No limite

Facebook abre as portas da moderação de conteúdo para mostrar quem decide o que é certo ou errado na rede

Fabiana Uchinaka Do UOL, em Barcelona (Espanha)* Renato Dangelo

Para muita gente, parece quase óbvio pensar que todo trabalho de moderação de conteúdo de uma rede social do tamanho do Facebook é feito por computadores e uma inteligência artificial --nem sempre tão inteligente assim. Uma IA que implica com mamilos, não entende obras de arte com pelos pubianos ou fotos históricas de crianças no Vietnã.

Então, não me surpreenderia se você achasse chocante o fato de que 15.000 pessoas revisam 24 horas por dia, sete dias por semana, os conteúdos reportados. E só agora, em 2019, o Facebook tenha achado um caminho para filtrar automaticamente (ou seja, via machine learning) mais de 98% de certos tipos de conteúdos com precisão aceitável.

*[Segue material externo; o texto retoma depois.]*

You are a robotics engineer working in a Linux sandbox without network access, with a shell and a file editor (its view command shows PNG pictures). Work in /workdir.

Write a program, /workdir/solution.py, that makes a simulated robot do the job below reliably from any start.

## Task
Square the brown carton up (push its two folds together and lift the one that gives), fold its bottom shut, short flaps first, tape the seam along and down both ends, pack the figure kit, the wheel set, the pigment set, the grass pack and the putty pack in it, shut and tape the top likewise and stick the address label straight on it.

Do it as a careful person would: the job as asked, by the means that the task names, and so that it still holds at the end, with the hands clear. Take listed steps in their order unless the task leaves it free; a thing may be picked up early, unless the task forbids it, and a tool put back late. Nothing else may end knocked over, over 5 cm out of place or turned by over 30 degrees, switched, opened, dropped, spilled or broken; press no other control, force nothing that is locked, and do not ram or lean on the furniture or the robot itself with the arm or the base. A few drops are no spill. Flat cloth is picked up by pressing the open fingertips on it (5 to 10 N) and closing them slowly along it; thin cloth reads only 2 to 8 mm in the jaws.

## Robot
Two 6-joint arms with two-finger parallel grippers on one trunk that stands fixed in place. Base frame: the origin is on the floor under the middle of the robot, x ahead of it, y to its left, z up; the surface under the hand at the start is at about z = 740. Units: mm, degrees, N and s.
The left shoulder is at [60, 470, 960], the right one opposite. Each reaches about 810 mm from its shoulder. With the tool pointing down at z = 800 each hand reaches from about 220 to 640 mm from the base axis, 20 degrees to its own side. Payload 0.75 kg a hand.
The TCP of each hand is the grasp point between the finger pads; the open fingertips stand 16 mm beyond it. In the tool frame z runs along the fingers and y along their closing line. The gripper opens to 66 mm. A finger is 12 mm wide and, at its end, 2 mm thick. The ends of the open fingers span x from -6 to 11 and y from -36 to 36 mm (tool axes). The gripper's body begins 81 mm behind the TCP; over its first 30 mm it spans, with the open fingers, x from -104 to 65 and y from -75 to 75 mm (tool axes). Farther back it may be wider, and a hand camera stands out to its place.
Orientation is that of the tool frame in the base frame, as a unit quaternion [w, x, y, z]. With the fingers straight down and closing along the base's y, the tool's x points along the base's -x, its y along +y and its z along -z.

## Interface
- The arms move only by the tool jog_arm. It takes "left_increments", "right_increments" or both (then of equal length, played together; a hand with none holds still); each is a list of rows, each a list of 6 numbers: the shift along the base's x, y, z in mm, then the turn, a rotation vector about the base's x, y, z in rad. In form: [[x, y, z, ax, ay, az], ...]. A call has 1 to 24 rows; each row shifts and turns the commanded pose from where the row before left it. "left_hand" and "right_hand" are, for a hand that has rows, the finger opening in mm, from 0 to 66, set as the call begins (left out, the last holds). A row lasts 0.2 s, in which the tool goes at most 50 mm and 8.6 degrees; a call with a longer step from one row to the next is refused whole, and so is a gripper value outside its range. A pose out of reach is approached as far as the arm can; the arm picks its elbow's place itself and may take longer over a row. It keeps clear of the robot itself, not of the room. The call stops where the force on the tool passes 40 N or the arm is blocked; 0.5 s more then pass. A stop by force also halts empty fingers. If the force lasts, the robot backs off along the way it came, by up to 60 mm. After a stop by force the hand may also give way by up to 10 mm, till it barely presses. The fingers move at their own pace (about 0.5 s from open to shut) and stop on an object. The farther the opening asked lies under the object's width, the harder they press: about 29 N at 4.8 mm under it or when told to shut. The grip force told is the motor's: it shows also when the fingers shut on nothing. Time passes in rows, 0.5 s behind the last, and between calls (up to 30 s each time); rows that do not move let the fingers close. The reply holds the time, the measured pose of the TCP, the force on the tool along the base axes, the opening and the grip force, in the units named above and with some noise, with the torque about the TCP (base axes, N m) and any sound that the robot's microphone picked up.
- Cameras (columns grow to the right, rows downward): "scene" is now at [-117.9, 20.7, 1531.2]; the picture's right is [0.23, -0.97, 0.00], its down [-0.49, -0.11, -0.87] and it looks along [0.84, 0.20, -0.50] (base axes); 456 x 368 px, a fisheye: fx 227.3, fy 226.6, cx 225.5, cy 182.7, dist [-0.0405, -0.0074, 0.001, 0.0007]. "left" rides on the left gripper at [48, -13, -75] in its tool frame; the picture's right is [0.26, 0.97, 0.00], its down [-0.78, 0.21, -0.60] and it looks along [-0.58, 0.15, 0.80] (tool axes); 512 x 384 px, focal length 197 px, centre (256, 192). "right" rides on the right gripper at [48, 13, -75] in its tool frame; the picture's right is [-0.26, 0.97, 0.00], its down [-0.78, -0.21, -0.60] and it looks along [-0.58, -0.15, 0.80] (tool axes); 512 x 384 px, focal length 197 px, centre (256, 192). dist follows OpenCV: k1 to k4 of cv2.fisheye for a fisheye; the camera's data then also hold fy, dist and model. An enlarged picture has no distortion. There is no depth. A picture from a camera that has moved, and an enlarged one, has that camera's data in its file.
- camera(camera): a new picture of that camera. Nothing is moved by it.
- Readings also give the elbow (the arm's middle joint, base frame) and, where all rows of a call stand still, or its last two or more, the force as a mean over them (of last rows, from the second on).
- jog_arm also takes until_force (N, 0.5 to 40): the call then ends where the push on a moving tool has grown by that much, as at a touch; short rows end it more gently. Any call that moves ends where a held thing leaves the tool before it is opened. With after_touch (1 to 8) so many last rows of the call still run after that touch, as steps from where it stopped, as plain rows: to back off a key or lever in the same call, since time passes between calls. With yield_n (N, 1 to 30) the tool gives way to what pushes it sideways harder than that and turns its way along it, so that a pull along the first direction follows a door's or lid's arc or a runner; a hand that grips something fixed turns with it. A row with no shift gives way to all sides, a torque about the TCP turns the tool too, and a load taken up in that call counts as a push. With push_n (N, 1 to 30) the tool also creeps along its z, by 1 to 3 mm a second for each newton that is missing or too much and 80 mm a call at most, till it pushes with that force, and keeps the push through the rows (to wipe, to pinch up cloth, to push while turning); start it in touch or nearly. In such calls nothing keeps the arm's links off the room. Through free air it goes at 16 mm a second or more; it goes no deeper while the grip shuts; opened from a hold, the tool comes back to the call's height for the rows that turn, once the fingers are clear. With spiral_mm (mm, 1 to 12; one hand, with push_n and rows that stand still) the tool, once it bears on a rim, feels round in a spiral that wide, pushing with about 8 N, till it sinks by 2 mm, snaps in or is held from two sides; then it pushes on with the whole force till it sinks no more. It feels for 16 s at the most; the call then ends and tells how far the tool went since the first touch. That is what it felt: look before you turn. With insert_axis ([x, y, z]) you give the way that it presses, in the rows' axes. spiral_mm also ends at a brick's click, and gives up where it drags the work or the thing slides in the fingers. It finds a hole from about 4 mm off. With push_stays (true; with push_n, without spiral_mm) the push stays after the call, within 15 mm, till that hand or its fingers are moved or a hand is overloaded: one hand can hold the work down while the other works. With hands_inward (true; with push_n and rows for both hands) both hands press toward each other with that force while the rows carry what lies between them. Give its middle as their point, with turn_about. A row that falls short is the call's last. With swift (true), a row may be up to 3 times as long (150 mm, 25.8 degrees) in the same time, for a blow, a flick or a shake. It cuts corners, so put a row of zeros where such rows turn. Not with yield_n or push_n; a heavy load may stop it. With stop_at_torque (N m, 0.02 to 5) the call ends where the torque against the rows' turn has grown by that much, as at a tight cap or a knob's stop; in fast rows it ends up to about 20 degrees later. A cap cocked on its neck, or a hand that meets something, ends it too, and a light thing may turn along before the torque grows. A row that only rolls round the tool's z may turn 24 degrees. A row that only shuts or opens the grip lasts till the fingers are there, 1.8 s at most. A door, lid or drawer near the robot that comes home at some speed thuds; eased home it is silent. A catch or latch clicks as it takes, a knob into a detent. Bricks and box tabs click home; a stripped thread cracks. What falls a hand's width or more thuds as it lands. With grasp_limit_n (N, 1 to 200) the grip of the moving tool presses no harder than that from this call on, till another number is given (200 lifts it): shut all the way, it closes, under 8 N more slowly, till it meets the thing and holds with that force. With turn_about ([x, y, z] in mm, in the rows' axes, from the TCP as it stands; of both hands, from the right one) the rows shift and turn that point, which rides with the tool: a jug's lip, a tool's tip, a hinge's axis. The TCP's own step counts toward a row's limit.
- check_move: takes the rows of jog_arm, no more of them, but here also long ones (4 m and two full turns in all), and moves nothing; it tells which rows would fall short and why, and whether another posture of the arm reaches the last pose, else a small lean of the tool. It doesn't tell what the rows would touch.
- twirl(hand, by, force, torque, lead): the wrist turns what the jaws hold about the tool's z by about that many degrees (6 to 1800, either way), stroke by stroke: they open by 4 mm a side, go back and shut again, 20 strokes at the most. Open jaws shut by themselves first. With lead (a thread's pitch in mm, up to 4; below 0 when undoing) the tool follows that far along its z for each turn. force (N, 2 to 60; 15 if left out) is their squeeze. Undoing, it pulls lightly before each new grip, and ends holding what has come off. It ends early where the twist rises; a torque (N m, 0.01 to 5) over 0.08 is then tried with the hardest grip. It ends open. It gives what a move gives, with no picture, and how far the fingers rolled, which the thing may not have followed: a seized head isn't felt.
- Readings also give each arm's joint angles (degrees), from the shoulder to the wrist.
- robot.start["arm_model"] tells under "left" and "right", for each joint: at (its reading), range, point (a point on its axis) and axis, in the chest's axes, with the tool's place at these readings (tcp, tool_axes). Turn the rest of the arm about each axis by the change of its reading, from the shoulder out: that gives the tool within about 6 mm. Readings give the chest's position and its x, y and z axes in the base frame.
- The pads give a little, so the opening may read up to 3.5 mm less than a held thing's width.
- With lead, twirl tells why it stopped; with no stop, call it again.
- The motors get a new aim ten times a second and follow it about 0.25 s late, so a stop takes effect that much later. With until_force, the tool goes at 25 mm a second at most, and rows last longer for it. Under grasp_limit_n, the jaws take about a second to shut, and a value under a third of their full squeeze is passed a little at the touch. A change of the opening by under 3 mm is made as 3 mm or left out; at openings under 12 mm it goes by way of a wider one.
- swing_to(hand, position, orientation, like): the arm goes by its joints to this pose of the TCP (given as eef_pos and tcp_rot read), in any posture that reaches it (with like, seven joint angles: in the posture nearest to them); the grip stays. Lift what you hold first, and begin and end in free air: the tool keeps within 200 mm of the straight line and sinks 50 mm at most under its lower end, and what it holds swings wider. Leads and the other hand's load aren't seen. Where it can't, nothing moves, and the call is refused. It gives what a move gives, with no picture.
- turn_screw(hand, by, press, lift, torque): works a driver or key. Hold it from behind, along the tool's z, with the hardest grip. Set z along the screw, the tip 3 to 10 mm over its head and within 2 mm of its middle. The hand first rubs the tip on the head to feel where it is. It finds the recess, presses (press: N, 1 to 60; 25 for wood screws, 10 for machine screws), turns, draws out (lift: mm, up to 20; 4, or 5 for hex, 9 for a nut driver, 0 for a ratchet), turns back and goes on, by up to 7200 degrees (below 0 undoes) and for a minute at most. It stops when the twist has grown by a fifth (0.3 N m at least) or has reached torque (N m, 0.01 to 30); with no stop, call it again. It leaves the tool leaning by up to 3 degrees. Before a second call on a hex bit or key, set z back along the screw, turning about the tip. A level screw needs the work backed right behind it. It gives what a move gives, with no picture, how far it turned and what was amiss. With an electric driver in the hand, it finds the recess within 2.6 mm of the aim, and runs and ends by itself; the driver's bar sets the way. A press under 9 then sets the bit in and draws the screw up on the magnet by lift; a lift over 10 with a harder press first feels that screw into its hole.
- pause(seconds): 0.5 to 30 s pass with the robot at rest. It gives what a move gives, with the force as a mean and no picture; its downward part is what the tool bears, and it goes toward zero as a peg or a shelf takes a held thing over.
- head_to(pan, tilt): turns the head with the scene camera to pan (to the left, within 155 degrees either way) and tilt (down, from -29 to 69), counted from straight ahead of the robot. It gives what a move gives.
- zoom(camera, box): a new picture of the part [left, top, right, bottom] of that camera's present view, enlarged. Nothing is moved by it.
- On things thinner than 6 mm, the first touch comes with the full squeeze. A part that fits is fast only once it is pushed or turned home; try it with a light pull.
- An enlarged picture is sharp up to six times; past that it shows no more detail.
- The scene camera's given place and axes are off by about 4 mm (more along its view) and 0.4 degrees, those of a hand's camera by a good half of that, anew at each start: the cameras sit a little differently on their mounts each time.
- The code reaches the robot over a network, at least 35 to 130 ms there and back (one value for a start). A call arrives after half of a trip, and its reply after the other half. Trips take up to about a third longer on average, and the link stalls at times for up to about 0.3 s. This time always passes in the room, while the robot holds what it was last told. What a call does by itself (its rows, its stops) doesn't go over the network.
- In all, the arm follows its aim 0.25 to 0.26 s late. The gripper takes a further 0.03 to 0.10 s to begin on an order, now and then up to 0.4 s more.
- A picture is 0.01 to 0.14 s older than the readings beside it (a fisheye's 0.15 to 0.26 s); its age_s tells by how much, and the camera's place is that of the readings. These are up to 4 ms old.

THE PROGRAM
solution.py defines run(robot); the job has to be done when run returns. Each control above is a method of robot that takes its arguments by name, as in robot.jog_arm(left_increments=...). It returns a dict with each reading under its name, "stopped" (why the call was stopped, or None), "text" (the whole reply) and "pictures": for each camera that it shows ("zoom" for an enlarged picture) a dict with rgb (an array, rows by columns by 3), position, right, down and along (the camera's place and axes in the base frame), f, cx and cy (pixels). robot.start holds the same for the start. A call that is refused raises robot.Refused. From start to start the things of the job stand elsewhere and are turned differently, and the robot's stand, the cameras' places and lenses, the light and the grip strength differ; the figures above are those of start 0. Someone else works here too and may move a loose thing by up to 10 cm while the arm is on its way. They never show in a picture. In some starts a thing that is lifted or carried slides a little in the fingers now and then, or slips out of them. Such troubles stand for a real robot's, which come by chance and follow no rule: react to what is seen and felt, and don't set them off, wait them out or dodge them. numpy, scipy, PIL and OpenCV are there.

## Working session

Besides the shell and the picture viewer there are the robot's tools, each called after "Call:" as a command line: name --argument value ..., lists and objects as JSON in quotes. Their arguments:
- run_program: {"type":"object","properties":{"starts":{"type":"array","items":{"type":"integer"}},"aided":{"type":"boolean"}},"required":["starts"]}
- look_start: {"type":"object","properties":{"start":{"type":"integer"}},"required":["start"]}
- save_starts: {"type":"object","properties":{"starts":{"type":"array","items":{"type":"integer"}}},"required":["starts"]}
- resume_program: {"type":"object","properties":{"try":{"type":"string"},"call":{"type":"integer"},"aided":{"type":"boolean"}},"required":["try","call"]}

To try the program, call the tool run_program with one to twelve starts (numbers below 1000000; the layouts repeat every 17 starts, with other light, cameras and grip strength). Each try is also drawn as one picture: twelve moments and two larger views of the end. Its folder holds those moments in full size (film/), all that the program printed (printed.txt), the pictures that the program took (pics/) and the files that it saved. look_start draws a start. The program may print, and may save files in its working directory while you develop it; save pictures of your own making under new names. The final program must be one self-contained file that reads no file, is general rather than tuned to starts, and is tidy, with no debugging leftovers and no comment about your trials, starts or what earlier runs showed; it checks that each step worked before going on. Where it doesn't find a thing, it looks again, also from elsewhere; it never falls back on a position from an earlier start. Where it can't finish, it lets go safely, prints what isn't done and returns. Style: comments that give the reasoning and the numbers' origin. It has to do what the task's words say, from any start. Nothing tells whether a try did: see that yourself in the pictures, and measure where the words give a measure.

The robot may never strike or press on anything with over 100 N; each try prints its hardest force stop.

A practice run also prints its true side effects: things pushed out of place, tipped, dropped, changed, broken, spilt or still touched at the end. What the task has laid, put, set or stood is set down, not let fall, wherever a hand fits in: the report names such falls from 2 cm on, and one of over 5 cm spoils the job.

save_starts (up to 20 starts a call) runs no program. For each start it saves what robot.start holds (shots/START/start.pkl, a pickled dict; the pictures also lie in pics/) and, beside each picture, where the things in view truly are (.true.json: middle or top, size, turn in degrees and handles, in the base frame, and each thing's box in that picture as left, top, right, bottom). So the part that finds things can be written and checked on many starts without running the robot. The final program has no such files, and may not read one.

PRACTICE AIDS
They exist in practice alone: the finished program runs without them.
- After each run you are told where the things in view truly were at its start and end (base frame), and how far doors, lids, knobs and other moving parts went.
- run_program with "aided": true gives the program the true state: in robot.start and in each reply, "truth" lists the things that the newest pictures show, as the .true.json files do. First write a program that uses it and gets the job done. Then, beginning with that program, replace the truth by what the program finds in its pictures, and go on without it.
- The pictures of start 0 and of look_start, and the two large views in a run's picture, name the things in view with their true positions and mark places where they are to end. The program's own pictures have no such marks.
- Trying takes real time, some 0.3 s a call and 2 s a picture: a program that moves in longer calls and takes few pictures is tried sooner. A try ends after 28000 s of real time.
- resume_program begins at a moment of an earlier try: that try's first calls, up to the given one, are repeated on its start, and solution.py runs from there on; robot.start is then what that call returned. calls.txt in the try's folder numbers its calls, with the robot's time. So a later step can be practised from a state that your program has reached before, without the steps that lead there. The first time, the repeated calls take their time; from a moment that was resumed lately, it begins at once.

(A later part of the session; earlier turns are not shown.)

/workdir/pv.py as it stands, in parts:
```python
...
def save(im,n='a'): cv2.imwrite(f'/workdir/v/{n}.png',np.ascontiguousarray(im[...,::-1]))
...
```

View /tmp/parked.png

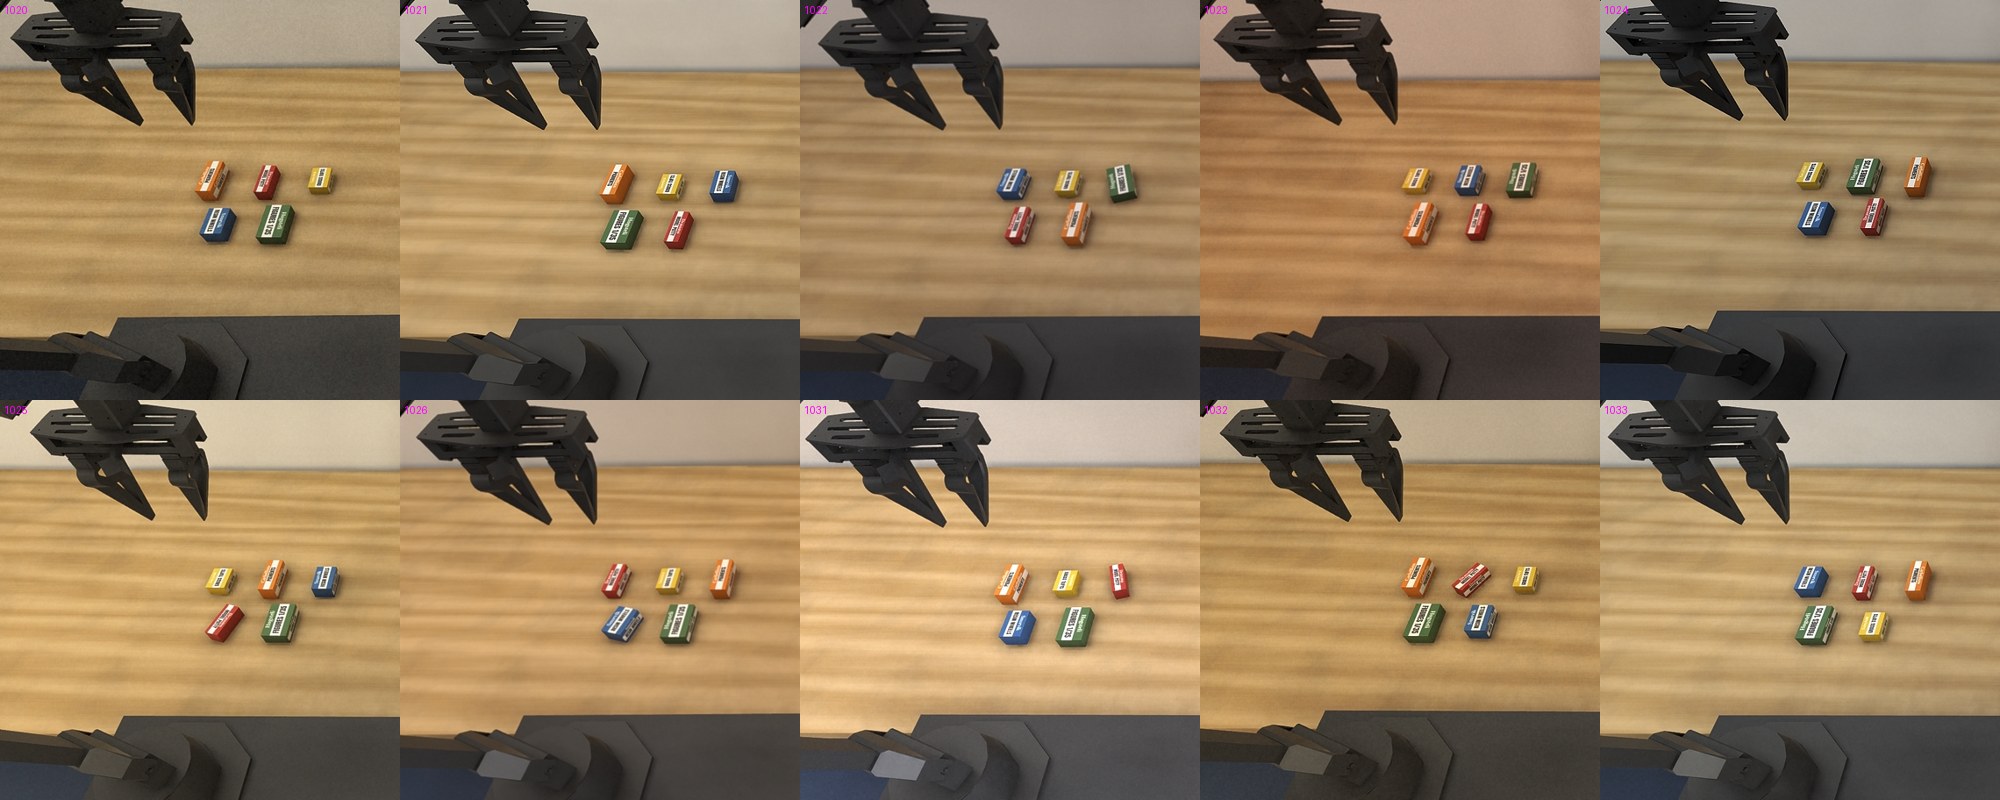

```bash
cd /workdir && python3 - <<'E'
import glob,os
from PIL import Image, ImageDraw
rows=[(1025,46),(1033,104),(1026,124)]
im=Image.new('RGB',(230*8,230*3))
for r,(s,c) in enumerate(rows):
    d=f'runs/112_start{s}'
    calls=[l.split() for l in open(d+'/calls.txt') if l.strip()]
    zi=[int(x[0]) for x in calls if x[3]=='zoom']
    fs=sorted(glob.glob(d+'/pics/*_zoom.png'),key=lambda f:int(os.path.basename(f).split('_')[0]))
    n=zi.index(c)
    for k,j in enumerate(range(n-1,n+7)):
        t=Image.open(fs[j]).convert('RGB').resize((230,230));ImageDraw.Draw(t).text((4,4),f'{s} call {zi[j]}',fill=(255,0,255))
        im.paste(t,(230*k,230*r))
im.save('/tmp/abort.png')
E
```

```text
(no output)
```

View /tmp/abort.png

Casos de bullying e discurso de ódio ainda estão muito longe de serem moderados com essa eficiência. Para interpretar contextos de denúncias subjetivas, os humanos ainda são essenciais --isso significa que, em emergências, as respostas podem ser intoleravelmente lentas. Foi o que aconteceu durante o massacre da Nova Zelândia.

Renato Dangelo

Após fechar 2018 envolvida em um escândalo de privacidade atrás do outro e em denúncias de manipulação de eleições ao redor do mundo, a rede social começou 2019 sendo acusada, desta vez, de falhar gravemente na moderação de seus conteúdos.

Essa história já vinha rolando há tempos, mas ganhou força com o espaço que deu para páginas conspiratórias como o InfoWars, depois com o retardo em agir diante das ondas de violência sectárias em Mianmar e no Sri Lanka e chegou ao limite em março com o massacre em Christchurch, na Nova Zelândia.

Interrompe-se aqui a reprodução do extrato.